How can we become human again? Of course, all we need is to experience love from a human person.
These are two very short and fantastical answers. But that is the truth given to you in the form of a fairy tale.
Yes, I believe in fairy tales. Not the far-fetched type of books which scientists dish up for us like the Darwinian Delusion or by misinformed people who write books that God is not great, but they are. It is rather the type of books children read. That is how easy it is. Those fairy tales were written for us by people who wanted to illustrate human values to us.
I need to borrow from G.K. Chesterton’s work on this:
The idea of Beauty and the Beast illustrates that inhuman values make beasts of us and we can only be human when we overcome prejudice with love.
Red Riding Hood teaches us that we should not trust people with big mouths even when they are clothed like grannies.
Jack and the Beanstalk teach us to launch an assault against pride.
Cinderella teaches us to embrace humility.
In “The Frog Prince,” the king makes the princess reject her selfish behaviour and keep her word.
These moral lessons are fundamental to learning to live honourably and compassionately towards others.
Fairy tales do not tell children that dragons exist. Children already know that dragons exist. Fairy tales tell children that dragons can be killed.
There are, in Chesterton’s view, necessary ethical lessons to be learned by children and adults from fairy tales. This is in stark contrast to scientific fatalism. It is a sort of realistic and fairy tale optimism boggling the human mind.

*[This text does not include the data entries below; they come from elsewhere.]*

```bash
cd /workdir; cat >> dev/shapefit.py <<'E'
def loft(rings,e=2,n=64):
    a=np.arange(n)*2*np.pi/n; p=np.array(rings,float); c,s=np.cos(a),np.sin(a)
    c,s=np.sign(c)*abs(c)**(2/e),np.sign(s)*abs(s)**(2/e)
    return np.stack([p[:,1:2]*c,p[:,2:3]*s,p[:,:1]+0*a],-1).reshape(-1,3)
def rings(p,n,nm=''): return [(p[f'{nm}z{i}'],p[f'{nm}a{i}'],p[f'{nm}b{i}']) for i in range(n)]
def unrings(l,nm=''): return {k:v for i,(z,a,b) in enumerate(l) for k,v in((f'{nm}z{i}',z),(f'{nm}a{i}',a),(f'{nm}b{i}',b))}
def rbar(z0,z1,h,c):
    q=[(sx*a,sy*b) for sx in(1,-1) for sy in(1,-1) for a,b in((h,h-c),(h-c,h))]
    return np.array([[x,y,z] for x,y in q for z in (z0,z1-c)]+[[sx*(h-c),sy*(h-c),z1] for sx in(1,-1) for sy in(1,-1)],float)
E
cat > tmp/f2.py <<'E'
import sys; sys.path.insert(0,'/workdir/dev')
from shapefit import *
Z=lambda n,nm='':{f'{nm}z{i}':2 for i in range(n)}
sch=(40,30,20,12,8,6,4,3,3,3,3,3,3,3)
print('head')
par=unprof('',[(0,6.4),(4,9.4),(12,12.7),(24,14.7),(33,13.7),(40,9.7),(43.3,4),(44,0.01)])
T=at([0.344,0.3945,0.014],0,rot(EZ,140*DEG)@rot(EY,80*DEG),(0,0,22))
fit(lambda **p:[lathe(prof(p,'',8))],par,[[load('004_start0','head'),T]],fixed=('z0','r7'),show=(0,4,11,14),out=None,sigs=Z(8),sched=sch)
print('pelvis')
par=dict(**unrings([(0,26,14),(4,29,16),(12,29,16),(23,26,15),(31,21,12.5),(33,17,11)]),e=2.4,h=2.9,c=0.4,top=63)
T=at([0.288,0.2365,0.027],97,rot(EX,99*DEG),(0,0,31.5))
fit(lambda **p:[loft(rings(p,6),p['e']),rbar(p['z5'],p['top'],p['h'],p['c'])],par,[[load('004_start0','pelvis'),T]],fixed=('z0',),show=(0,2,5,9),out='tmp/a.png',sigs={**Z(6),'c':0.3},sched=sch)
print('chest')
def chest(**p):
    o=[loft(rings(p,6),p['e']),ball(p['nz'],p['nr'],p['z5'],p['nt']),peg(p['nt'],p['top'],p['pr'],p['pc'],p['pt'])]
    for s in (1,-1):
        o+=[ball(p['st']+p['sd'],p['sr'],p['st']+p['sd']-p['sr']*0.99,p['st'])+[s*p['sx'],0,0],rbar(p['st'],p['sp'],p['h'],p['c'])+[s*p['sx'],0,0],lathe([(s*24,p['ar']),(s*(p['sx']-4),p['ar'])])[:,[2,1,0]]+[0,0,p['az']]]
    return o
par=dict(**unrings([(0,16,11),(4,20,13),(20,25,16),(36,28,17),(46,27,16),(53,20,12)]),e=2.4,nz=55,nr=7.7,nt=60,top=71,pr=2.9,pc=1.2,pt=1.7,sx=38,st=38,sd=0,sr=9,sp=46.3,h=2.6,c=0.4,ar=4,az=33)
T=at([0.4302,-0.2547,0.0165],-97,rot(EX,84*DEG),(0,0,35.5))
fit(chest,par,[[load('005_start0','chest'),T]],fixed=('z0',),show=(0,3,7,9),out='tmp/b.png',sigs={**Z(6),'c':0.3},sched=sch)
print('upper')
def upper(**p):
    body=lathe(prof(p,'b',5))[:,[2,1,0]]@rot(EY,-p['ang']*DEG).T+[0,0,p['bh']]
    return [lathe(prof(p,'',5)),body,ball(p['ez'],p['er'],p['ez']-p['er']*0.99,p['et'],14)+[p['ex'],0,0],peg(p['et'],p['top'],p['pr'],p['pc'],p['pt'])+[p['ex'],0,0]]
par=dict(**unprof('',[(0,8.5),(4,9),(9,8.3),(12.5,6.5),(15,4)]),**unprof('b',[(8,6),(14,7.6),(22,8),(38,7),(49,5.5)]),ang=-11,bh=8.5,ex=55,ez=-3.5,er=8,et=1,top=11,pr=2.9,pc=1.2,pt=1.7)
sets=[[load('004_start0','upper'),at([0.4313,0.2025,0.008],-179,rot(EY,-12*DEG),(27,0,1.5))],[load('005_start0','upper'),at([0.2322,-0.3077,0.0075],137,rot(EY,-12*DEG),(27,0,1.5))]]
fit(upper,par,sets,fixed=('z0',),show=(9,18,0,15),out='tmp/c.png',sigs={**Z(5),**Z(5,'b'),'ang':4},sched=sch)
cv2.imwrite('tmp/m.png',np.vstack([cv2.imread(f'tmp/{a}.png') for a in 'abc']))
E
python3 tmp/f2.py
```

The fairy tale frees us from the law-based, unchangeable world of scientific fatalism, where explanations are everywhere but wonder is lost. Sometimes we soothe our consciences by giving a few bucks to someone begging at the roadside, knowing full well they will be running to the nearest liquor store to buy a new supply to sooth their consciences. That is not the essence of being human, and yet we cannot resist that temptation.